Há vários outros tipos de câncer não melanoma, mas são bem mais raros e representam apenas 1% do total. 

A maioria dos tumores de pele são benignos, dificilmente se transformam em câncer, mas é um sinal de que alguma coisa está errada e é preciso procurar um especialista. As lesões pré-cancerosas também merecem atenção e tratamento porque, com o tempo, podem se tornar cancerosas. 

É o caso da queratose actínica, causada por exposição aos raios UV do sol e que aparece como pequenas lesões ásperas, avermelhadas ou cor da pele, no rosto, nas orelhas, no dorso da mão, nos braços e até na cabeça de homens calvos. Elas são mais comuns em pessoas de meia-idade e de pele clara e, se não são tratadas, podem se transformar em carcinoma espinocelular. O carcinoma espinocelular in situ ou doença de Bowen é o estágio inicial do câncer de células escamosas, ainda restrito ao local onde se originou.

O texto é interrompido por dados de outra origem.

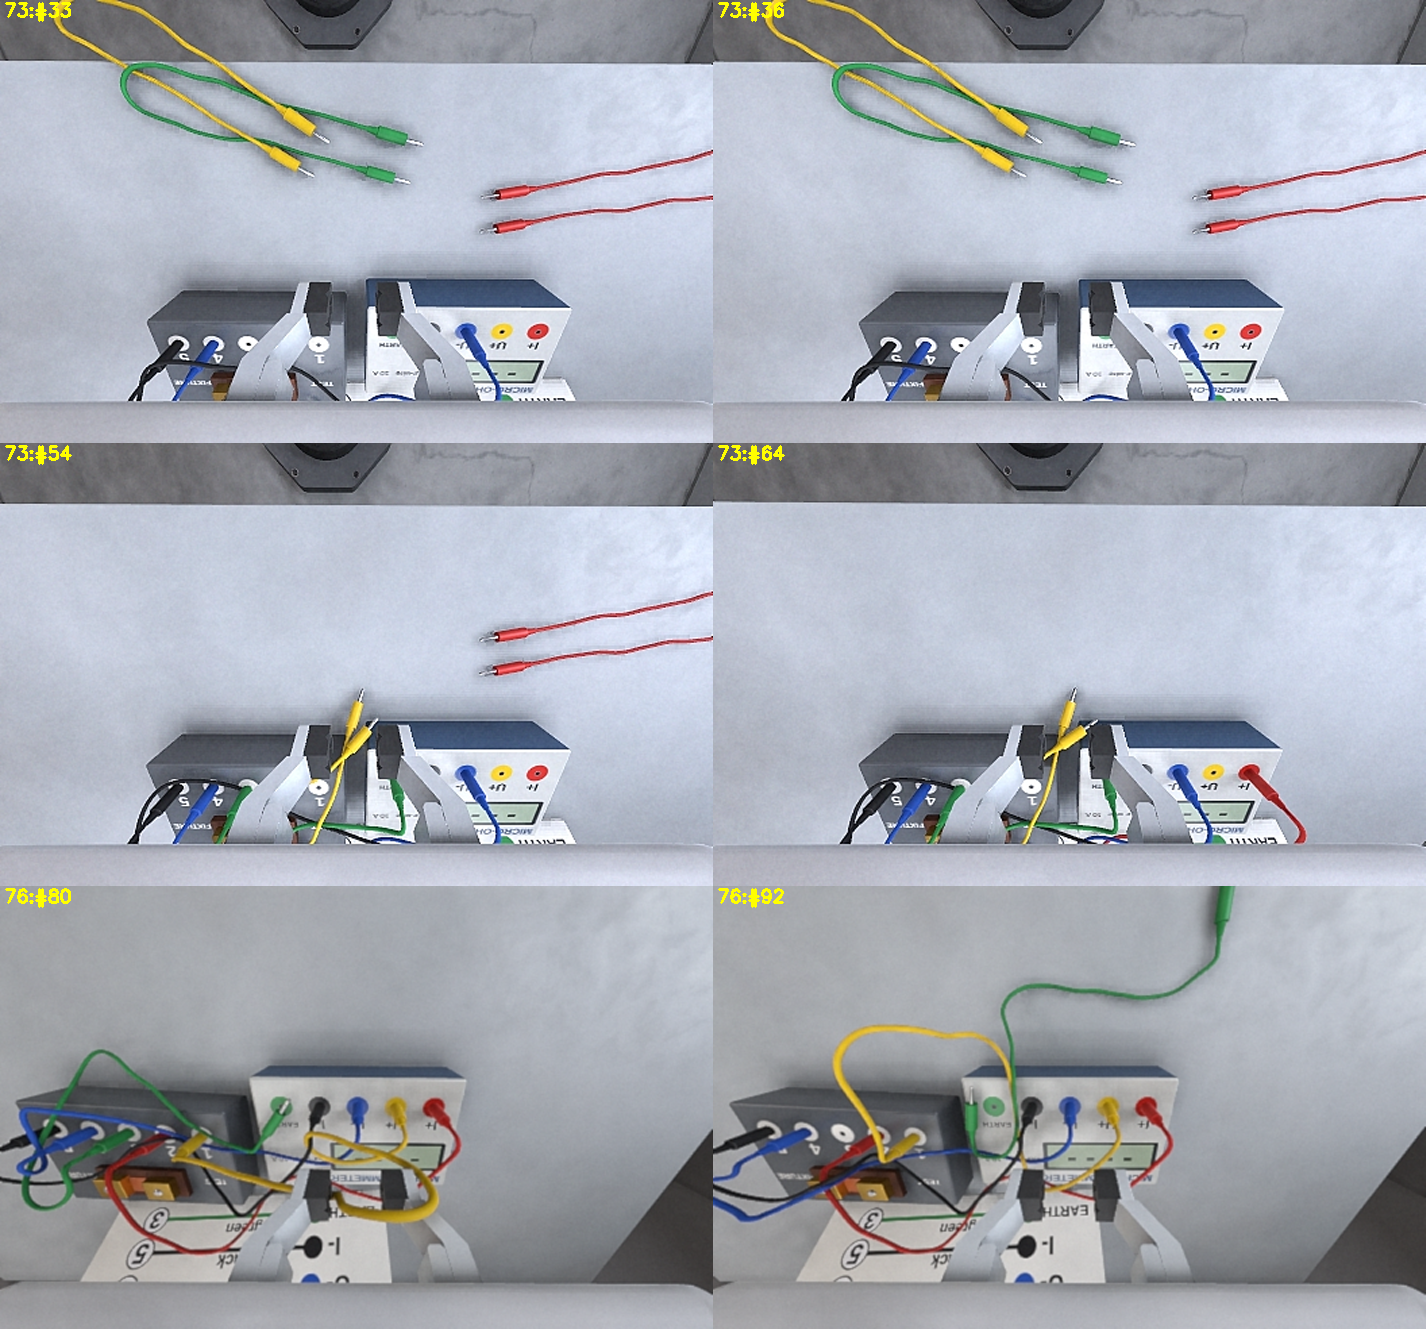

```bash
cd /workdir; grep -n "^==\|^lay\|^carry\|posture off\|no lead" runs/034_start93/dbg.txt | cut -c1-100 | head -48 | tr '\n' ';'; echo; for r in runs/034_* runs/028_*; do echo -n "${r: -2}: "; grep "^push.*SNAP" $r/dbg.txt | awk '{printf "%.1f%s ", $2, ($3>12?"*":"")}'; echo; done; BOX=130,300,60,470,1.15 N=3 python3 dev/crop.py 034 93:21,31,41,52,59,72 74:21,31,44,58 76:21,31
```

Também causado pela exposição prolongada ao sol, ele aparece como manchas avermelhadas cobertas por crostas e com bordas irregulares. Os idosos são a maioria dos pacientes e costumam apresentar mais de uma lesão. A cirurgia é tratamento-padrão, mas radioterapia, crioterapia e quimioterapia também podem ser usadas. O queratoacantoma é parecido com o carcinoma espinocelular e costuma aparecer em áreas descobertas como face, antebraço, dorso das mãos e pescoço. Existem formas solitárias ou múltiplas. Há fase de crescimento rápido (4 a 8 semanas), período estacionário e involução espontânea (4 a 6 meses). É importantíssimo que a lesão seja removida cirurgicamente e analisada.